Елизавета, как никто при дворе, была знакома с парижскими модами, и Кантемир, поэт и посол во Франции, до последнего своего часа перемежал страницы политических отчетов подробным описанием модных корсетов, юбок и туфель. Ни один купец, привозивший ткань и прочий интересный для женщин товар, не имел права торговать им прежде чем предъявит его первой покупательнице – императрице. Елизавета любила светлые ткани, затканные серебрянымии золотыми цветами. Надо сказать, они шли ей несказанно. Но вернемся к Анастасии. Как только Елизавета узнала, что в ней есть вкус и тонкость, и умение достичь в одежде того образца, который только избранным виден, она в корне изменила к ней свое отношение. Отныне Анастасия всегда присутствовала при одевании императрицы, за что получала подарки и знаки внимания. Тяжелая это должность – «находиться неотлучно».

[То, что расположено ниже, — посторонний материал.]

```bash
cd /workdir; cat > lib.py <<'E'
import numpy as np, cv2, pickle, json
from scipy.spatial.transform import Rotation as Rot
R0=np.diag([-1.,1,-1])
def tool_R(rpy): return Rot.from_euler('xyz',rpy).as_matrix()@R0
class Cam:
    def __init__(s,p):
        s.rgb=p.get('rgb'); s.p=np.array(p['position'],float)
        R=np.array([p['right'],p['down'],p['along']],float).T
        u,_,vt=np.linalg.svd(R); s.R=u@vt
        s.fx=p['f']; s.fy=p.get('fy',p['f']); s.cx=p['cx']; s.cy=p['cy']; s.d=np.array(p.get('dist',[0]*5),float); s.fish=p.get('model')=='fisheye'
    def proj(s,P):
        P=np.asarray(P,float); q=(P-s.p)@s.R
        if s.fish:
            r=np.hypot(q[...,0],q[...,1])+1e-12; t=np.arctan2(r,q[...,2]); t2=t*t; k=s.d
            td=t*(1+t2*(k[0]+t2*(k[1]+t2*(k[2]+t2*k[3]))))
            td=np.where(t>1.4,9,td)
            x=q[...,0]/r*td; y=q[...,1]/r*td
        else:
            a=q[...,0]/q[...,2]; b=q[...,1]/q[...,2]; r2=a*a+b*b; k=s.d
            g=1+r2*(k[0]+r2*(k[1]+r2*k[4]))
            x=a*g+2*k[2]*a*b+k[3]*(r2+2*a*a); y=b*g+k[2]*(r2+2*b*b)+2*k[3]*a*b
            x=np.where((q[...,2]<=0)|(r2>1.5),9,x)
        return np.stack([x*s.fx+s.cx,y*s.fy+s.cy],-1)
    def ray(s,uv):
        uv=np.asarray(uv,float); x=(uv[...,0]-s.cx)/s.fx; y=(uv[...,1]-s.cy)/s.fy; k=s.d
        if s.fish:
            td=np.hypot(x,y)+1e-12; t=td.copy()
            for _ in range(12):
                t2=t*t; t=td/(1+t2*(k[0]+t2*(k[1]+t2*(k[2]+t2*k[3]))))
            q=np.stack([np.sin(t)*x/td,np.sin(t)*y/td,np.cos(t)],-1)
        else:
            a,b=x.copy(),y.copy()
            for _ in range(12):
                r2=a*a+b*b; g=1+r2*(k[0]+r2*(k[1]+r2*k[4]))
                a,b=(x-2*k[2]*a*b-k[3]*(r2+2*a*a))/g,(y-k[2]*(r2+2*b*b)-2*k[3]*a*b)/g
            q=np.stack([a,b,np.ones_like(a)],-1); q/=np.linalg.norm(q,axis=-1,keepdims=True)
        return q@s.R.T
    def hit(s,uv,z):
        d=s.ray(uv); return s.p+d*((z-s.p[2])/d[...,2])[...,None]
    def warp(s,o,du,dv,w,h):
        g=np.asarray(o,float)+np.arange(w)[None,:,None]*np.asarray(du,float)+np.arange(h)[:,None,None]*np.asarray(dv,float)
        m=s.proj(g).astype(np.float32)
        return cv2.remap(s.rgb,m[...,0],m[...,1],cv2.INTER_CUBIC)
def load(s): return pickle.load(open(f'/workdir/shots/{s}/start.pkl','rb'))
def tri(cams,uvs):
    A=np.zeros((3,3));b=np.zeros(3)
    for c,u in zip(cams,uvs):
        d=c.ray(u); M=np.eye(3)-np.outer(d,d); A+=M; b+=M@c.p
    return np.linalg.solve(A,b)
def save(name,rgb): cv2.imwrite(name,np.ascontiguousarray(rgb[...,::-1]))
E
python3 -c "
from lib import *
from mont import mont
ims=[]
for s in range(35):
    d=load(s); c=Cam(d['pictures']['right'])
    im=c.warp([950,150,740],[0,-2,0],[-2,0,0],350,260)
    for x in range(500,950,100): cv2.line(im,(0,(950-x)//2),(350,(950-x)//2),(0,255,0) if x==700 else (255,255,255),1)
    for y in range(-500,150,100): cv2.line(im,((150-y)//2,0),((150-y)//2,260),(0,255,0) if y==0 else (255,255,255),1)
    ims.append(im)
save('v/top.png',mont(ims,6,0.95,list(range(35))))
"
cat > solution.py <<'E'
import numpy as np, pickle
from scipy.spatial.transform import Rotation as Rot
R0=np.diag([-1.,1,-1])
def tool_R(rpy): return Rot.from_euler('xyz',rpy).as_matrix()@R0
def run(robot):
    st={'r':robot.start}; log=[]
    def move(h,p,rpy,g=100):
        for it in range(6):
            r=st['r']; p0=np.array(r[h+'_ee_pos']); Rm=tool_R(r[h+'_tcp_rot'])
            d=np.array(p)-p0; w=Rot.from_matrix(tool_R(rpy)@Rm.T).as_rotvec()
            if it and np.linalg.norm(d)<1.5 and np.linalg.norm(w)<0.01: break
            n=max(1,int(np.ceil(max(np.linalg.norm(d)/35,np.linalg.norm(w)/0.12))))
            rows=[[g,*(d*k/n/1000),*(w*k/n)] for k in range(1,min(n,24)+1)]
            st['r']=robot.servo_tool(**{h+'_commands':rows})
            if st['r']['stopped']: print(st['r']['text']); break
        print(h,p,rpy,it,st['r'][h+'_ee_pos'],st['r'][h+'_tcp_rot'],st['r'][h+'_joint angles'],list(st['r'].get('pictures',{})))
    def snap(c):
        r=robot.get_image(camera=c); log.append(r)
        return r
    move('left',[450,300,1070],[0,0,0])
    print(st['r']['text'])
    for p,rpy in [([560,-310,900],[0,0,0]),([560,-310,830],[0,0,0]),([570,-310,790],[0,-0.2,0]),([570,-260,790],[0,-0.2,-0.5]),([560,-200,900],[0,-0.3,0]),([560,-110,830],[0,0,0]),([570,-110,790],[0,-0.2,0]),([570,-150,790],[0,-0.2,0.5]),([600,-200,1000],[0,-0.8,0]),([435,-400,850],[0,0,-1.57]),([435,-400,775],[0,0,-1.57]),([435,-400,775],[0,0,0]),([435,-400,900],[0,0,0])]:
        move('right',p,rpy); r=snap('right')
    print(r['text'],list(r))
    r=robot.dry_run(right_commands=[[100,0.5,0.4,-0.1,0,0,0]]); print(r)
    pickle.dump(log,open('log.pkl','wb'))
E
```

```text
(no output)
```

Конец ознакомительного фрагмента.
notes
Note1
Капли от простуды и прочих хворей придумал не однофамилец нашего канцлера, а он сам в бытность свою в Копенгагене. Изготовлены эти капли, получившие впоследствии название «золотого эликсира», были совместно с химиком Дамбке. Почему из этих двух имен судьба поместила на этикетку именно Бестужева, остается тайной до сих пор.
Note2
Здесь необходимо дать пояснение, чтобы бедный читатель не рыскал по страницам в поисках объяснения – почему мать Анастасии Ягужинской зовется Анной Бестужевой (в девичестве Головкиной) и каким боком последняя приходится родственницей канцлеру. Анна Бестужева была первым браком за Павлом Ягужинским, а вторым за Михаилом Бестужевым, братом канцлера Алексея Петровича Бестужева.
Note3
В те времена все при дворе знали, что любовь наследника сводится только к поцелуям да подмигиваниям, потискает фрейлину где-нибудь под лестницей и ходит гоголем, как дон Хуан.